Southern Grocery Stores Inc. v. Smith

59 Ga. App. 631 | Ga. Ct. App. | 1939

MacIntyre, J.

The petition claimed damages for loss of time, expenses of medical and surgical treatment, permanent diminution in earning capacity caused by physical injuries, and mental and physical pain and suffering caused by such injuries arising out of an alleged tort. The only instructions which the judge gave to the jury relative to the kind of damage for which the action was brought were as follows:

“I charge you, further, damages are given as compensation for the injury done, and generally this is the measure where the injury is of a character capable of being estimated in money. In some torts the entire injury is to the peace, happiness, or feelings of the plaintiff; in such cases no measure of damages can be prescribed except the enlightened conscience of impartial jurors. General damages are such as the law presumes to flow from any tortious act, and may be recovered without proof of any amount. That means, gentlemen, as I stated, it leaves-it to the enlightened conscience of an impartial jury. If you find damages were sustained *632by the plaintiff in this case, he is not compelled lo prove any amount under the allegations alleged in the petition, but it is left up to you what amount he may be compensated for any injuries he might have received. That is a matter for you under the law, if you should think he is entitled to any damages at all.” (Italics ours.)

It is contended by the defendant in error that the judge under the above-quoted charge restricted or limited the application of the rule that the measure of damages was the enlightened conscience of impartial jurors to mental and physical pain and suffering caused by the injury. In Southern Railway Co. v. Broughton, 128 Ga. 814 (58 S. E. 470), the original record shows that the judge charged the jury in part as follows: “I charge you, gentlemen of the jury, that damages are given as compensation for the injury done and generally this is the measure where the injury is of a character capable of being estimated in money. If the injury be small or the mitigating circumstances strong, nominal damages only are given.” Continuing in the same paragraph the judge charged on proximate cause, and then, still in the same paragraph, gave the following instruction: “I charge you further that in some torts the entire injury is to the peace, happiness, or feelings of the plaintiff; in such cases no measure of damages can be prescribed except the enlightened consciences of impartial jurors.” In that case the court said: “We find nothing in the charge which can be construed into an instruction that the rule given by the court to the jury, to the effect that the measurement of damages was the enlightened conscience of impartial jurors, is limited to the fixing of the amount of damages for pain and suffering.” The court reversed the case on account of the charge. In Central Railroad v. Senn, supra, it was said, “The charge as given was calculated to mislead the jury, and induce them to believe that the whole case was thrown open to them, and that they had the right to fix the damages according to their enlightened consciences, without •regard to the actual damages which were shown by the evidence.”

The charge involved in the instant case did not give the jury proper and accurate rules for the different kinds of damages other than mental and physical pain and suffering.
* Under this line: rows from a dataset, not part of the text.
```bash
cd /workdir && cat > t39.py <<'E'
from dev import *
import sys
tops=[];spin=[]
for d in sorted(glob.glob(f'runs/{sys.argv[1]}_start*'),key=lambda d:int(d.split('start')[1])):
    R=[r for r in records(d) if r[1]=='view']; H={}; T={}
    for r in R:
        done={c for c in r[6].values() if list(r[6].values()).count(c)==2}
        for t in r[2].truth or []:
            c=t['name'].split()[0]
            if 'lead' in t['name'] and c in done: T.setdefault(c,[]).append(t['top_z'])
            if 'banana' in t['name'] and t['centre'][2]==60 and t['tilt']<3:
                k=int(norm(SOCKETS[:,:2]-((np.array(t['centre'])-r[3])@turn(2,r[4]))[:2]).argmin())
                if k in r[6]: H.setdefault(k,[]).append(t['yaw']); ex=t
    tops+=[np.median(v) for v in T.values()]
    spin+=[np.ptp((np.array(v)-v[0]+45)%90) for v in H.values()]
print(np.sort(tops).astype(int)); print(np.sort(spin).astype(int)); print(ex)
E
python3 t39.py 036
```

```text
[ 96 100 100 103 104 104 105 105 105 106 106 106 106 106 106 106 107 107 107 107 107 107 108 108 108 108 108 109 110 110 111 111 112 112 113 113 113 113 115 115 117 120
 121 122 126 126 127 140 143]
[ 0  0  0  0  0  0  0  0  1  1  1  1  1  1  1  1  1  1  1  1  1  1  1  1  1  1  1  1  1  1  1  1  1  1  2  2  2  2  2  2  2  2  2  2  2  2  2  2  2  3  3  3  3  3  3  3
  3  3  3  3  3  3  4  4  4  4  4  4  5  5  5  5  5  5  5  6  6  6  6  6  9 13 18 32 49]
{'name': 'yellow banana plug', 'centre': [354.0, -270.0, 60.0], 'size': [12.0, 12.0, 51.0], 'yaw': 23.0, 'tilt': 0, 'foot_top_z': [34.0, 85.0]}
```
We think the judge committed reversible error when he failed to confine the application of the rule embraced in the above-quoted language in his charge, to wit: “In some torts the entire injury is to the peace, happiness,

*633or feelings of the plaintiff; in such cases no measure of damages can be prescribed except the enlightened conscience of impartial jurors,” to the damages resulting from mental and physical pain and suffering caused by the injury where the evidence supported some of the other kinds of alleged damages. The case sub judice is distinguishable from City of Way cross v. Howard, 42 Ga. App. 635 (157 S. E. 247), and Georgia R. & Banking Co. v. Keating, 99 Ga. 308 (35 S. E. 669).

Judgment reversed.

Broyles, G. J., and Guerry, J., concur.